The phone call ended. White Knight closed his eyes, feeling the stain on his soul deepen. Years confined inside this office except for the rare expeditions he could take in that accursedly complicated nanite-free suit had left him far too much time to think, to regret, to consider. He had been a man of action, now he was a man of decisions.

From a soldier he had become a general, without a single desire for such a promotion. He felt removed from the fight, like someone had come and tied his hands behind his back. Back when Van Kleiss had stormed the base, he'd gained the brief satisfaction of kicking the hell out of Biowulf.

He'd only wanted to keep his own life in his own hands, not the lives of the whole world, and now in his head, out of all the lives that he had to think about, Rex stood out the most. They won't be dissecting a monster, but something that looks like a boy.

He needed relief from the grim thoughts. He turned his thoughts back to other duties, began reviewing lists of new graduates from Basic, their skills, abilities and resisted the eventual conclusion that they may just be cannon fodder.

Even Rex may be just cannon fodder now, he thought. No, maybe not even that. Maybe Rex was just a lab rat now.

In a house many miles from Providence, a man packed a bag with only the essentials. His hands shook as he tried to close the bag. His fingernails needed trimming. He cursed them soundly and went out to the hallway and from there to the bathroom. He grabbed a pair of clippers clumsily and his fingers shook as he clipped off the ragged edges of his nails. They hit the sink basin like rain.

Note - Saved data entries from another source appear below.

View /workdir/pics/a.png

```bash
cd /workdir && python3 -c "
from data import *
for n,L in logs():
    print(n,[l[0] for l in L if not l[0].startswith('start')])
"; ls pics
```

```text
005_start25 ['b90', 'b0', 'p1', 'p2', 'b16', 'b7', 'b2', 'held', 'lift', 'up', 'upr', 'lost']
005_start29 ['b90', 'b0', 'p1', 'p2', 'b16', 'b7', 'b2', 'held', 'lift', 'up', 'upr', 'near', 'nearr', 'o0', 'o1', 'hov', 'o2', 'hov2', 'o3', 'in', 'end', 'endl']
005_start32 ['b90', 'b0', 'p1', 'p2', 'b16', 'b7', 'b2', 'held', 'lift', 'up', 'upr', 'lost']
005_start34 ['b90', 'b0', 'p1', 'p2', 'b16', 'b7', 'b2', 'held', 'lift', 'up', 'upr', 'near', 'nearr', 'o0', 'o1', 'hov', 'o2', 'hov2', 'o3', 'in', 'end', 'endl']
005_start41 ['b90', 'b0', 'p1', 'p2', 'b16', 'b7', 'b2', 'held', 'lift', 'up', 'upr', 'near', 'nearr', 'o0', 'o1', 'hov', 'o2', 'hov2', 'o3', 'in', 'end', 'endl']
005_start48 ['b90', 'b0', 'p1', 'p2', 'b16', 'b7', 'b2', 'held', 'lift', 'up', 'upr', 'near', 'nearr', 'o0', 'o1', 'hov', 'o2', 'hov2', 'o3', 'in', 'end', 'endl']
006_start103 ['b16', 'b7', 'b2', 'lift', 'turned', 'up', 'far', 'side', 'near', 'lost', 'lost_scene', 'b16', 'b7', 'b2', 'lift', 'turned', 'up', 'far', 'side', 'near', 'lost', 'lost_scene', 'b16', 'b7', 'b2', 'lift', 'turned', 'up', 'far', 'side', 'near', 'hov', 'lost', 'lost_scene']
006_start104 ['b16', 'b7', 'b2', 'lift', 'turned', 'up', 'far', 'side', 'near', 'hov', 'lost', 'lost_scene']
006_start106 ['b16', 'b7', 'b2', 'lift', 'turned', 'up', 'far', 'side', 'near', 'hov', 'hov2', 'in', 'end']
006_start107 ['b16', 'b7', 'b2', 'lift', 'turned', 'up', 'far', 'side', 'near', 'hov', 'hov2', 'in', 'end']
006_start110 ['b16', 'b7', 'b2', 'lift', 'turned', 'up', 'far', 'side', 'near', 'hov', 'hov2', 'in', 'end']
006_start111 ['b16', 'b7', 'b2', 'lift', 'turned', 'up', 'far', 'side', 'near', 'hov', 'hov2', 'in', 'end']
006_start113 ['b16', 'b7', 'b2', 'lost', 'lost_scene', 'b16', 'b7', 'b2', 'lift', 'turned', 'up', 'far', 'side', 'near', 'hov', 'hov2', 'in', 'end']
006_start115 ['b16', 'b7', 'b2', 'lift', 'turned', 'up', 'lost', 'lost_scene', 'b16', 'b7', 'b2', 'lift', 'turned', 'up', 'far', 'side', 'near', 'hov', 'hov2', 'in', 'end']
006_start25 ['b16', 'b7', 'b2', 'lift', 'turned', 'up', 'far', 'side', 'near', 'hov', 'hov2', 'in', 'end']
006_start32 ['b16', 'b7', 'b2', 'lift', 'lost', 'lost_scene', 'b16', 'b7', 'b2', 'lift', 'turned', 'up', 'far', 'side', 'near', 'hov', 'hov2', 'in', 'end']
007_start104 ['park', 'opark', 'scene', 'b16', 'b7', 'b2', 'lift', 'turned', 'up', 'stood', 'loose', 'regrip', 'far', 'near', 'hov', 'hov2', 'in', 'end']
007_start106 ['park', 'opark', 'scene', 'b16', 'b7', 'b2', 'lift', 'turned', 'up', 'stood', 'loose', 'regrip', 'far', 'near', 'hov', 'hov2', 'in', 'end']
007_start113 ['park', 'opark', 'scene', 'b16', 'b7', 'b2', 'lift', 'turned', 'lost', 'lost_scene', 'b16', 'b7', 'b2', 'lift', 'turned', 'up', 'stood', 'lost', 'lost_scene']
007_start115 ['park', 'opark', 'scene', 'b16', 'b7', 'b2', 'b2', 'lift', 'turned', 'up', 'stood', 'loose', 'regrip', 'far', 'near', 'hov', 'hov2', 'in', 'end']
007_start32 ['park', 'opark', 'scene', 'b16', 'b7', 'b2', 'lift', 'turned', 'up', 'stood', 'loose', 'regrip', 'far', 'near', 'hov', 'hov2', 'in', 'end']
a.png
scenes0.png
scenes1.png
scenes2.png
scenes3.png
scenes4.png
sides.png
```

He raised his face to the mirror. His mouth was hooked with pain and continual exhaustion. There was a pale tinge under the man's skin. He was sick. Now more pain bit through his stomach. An acidic taste sprung to his tongue, and then a metallic one as he bit his tongue against the pain continuing to gnaw its way through to his back.

It's meant to be, he thought, gritting his teeth painfully. This…is a sign.

He looked down at his fingers. They'd been clever fingers, delicate and deft. Now though they were getting clubbed. Worse, the fingernails were growing again. He snarled a curse, clipped them again then pulled the medicine cabinet open so fast that it broke off its cheap hinges. He dropped it to the floor, cautioned himself but grabbed the brown medicine bottle of pills. He gulped one of them down, clipped the fingernails as they started to grow again, he shuddered as they finally stopped their vile trickery.

"What will I become?" He hissed to his reflection. How long before the man in me gives way to the monster?

He had a chance for answers now. Dissect the boy, get the answers. The cure. He'd seen the boy in action less than a week ago. He'd hidden beside the window as soon as it had got too much, watching the boy beat the EVO on the road outside.

Now he grabbed the bag and ran from the house, slamming the door shut. The careful man in him would have doublechecked that the door was definitely shut, but that was drowned out by the need to be a man again, not a monster. Well, not an EVO.

He got into his car, started it up and backed out onto the road, the suspension jolting over the cracks that were still in the road.